WITH BOTTLED WATER, YOU DON’T KNOW WHAT YOU’RE GETTING
Americans drink twice as much bottled water today as they did ten years ago, for an annual total of over nine billion gallons with producer revenues nearing twelve billions (BMC 2007; IBWA 2008c). Purity should be included in a price that, at a typical cost of $3.79 per gallon, is 1,900 times the cost of public tap water.1 But EWG’s tests indicate that in some cases the industry may be delivering a beverage little cleaner than tap water, sold at a premium price. The health consequences of exposures to these complex mixtures of contaminants like those found in bottled water have never been studied.

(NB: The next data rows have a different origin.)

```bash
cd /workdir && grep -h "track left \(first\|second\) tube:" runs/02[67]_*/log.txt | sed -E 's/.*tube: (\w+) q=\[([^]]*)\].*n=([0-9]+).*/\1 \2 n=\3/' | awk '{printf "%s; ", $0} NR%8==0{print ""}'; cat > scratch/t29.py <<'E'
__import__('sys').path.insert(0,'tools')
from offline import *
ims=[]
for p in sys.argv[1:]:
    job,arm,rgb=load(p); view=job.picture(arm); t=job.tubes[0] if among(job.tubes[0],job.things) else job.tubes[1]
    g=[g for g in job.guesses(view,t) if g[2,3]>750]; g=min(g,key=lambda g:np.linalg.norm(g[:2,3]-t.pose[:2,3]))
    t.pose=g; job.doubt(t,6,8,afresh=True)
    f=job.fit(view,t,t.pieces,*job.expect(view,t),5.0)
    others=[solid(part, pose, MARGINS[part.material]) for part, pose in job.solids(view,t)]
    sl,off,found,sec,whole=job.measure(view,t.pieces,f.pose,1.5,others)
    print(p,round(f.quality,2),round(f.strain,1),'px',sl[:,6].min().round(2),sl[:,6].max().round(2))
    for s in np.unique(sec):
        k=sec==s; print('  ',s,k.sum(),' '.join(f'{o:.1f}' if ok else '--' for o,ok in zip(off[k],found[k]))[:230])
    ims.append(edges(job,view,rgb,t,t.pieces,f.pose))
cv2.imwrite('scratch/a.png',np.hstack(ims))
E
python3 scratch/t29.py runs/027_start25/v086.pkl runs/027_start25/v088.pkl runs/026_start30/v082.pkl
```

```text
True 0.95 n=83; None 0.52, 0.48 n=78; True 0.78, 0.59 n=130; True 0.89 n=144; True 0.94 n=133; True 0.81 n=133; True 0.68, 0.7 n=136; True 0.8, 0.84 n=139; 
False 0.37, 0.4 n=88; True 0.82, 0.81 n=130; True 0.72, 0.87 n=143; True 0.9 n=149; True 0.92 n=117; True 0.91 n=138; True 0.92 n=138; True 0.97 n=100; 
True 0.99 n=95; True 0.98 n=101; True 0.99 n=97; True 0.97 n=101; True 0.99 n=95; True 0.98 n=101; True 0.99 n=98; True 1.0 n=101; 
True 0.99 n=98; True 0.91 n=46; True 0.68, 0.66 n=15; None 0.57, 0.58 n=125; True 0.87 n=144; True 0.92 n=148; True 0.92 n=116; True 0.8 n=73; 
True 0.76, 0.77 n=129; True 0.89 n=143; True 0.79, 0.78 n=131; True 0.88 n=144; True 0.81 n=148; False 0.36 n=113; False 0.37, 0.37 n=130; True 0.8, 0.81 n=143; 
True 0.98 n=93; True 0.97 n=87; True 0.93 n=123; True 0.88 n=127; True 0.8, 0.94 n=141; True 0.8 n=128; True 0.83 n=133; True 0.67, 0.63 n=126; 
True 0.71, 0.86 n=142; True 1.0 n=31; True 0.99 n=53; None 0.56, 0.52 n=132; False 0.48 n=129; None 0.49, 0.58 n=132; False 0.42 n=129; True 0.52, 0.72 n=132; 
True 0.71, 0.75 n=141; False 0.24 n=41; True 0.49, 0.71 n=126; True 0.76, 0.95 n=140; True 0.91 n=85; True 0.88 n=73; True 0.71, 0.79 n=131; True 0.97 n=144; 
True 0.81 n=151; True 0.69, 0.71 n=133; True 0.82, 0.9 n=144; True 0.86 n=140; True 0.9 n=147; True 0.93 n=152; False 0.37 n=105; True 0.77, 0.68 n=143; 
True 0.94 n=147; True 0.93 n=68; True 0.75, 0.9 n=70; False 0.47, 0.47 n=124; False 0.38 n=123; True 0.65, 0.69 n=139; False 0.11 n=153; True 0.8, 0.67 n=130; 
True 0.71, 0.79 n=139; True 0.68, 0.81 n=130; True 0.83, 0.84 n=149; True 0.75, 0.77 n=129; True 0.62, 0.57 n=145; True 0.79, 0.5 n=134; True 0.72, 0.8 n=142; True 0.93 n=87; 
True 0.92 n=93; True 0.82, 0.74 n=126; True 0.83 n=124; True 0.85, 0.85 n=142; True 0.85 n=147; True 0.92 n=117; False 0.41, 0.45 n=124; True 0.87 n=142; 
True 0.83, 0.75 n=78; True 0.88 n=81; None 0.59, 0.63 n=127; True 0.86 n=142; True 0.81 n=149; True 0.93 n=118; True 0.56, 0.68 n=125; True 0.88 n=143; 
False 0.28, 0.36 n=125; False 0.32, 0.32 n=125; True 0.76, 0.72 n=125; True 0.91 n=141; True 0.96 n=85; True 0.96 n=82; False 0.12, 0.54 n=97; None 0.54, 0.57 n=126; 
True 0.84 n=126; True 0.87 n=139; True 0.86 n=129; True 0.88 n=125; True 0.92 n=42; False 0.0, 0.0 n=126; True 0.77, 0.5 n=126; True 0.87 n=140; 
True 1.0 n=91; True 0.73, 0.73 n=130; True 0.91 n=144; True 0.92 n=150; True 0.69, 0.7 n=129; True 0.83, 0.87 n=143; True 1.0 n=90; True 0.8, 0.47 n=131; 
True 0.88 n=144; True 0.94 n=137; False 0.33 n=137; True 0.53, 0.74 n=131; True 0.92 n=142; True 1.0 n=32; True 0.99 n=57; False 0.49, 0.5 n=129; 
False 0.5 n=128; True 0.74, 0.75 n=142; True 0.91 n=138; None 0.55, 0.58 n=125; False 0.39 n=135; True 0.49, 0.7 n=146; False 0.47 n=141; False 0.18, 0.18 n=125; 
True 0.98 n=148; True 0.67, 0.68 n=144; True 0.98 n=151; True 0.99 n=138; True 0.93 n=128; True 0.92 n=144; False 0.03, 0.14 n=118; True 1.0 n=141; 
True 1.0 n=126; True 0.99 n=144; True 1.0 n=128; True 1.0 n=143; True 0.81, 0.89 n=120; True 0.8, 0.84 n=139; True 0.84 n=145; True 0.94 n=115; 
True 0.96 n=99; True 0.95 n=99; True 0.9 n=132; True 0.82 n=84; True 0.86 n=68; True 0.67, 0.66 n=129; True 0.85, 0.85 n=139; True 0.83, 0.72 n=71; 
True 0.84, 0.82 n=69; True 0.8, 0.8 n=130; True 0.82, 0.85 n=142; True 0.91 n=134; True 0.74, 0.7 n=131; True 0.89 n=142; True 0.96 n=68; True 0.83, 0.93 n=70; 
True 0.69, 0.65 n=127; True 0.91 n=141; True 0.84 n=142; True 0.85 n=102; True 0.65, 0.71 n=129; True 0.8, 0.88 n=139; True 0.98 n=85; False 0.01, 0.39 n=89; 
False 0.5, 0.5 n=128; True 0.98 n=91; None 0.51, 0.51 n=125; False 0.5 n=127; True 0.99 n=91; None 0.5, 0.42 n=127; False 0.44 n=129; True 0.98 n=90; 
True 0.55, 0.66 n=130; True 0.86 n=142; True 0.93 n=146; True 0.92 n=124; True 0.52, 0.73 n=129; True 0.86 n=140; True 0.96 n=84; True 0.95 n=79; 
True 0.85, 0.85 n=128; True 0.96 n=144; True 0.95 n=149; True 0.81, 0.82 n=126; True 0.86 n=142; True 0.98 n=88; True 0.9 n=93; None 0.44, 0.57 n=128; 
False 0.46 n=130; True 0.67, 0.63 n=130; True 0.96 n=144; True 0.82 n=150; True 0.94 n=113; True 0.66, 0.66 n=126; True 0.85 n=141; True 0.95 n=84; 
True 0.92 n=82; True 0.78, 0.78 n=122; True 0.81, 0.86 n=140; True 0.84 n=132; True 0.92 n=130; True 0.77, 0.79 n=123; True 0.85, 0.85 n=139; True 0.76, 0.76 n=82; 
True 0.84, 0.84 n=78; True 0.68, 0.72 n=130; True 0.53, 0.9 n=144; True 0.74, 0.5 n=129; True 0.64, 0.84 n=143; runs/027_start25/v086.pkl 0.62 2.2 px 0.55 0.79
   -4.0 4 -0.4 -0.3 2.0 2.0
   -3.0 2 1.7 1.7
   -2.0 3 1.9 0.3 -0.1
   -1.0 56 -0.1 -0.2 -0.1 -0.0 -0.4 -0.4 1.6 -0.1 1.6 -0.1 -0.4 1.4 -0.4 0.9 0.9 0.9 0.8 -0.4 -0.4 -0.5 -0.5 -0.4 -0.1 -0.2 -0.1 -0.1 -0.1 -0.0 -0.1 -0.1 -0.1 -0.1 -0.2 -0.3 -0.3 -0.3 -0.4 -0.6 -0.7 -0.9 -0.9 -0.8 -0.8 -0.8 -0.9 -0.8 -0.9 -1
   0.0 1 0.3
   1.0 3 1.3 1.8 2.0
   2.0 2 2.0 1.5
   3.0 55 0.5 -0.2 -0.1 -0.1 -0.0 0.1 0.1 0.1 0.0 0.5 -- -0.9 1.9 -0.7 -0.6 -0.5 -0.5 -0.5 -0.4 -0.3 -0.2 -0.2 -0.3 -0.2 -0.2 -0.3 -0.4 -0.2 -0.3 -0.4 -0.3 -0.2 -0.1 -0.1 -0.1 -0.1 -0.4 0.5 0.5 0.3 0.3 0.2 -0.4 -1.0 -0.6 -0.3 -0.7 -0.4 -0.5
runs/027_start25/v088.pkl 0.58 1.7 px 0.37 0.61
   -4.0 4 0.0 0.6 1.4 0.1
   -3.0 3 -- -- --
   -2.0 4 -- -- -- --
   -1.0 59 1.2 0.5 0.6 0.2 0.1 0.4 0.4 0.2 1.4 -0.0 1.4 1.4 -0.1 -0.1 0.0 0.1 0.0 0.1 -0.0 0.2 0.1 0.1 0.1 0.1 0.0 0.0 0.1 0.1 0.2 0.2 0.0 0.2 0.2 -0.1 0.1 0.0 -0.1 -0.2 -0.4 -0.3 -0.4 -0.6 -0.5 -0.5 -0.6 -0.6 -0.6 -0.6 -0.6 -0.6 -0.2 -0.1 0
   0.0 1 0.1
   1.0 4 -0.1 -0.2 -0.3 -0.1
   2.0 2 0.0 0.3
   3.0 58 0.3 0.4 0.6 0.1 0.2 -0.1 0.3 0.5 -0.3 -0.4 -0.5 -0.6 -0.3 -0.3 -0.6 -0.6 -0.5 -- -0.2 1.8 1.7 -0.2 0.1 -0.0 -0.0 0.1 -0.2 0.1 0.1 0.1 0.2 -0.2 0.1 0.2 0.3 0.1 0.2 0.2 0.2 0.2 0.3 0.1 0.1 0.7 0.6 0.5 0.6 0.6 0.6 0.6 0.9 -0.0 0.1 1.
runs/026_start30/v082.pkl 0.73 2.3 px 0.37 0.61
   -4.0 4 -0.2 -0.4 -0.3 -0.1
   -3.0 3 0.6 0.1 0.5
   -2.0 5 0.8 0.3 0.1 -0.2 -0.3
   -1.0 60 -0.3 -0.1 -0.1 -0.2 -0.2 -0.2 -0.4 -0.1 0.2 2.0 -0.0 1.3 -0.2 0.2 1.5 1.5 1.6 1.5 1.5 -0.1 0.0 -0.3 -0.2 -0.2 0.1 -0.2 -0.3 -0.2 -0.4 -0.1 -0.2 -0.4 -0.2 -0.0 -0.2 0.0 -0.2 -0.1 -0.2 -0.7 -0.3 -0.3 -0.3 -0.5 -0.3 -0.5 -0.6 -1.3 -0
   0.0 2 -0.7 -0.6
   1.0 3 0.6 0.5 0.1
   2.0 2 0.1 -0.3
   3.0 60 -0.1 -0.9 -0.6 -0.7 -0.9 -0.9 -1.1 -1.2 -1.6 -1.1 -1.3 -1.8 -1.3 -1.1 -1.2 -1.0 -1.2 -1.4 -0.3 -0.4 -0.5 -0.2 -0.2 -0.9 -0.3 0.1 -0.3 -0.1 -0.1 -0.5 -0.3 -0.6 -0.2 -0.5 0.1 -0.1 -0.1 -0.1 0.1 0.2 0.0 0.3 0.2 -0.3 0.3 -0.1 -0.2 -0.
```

Unlike public water utilities, bottled water companies are not required to notify their customers of the occurrence of contaminants in the water, or, in most states, to tell their customers where the water comes from, how and if it is purified, and if it is merely bottled tap water. Information provided on the U.S. EPA website clearly describes the lack of quality assurance for bottled water: “Bottled water is not necessarily safer than your tap water” (EPA 2007b). The Agency further adds following consumer information:

Some bottled water is treated more than tap water, while some is treated less or not treated at all. Bottled water costs much more than tap water on a per gallon basis… Consumers who choose to purchase bottled water should carefully read its label to understand what they are buying, whether it is a better taste, or a certain method of treatment (EPA 2007b).

In conjunction with this testing program, EWG conducted a survey of 228 brands of bottled water, compiling information from websites, labels and other marketing materials. We found that fewer than half describe the water source (i.e., municipal or natural) or provide any information on whether or how the water is treated. In the absence of complete disclosure on the label, consumers are left in the dark, making it difficult for shoppers to know if they are getting what they expect for the price.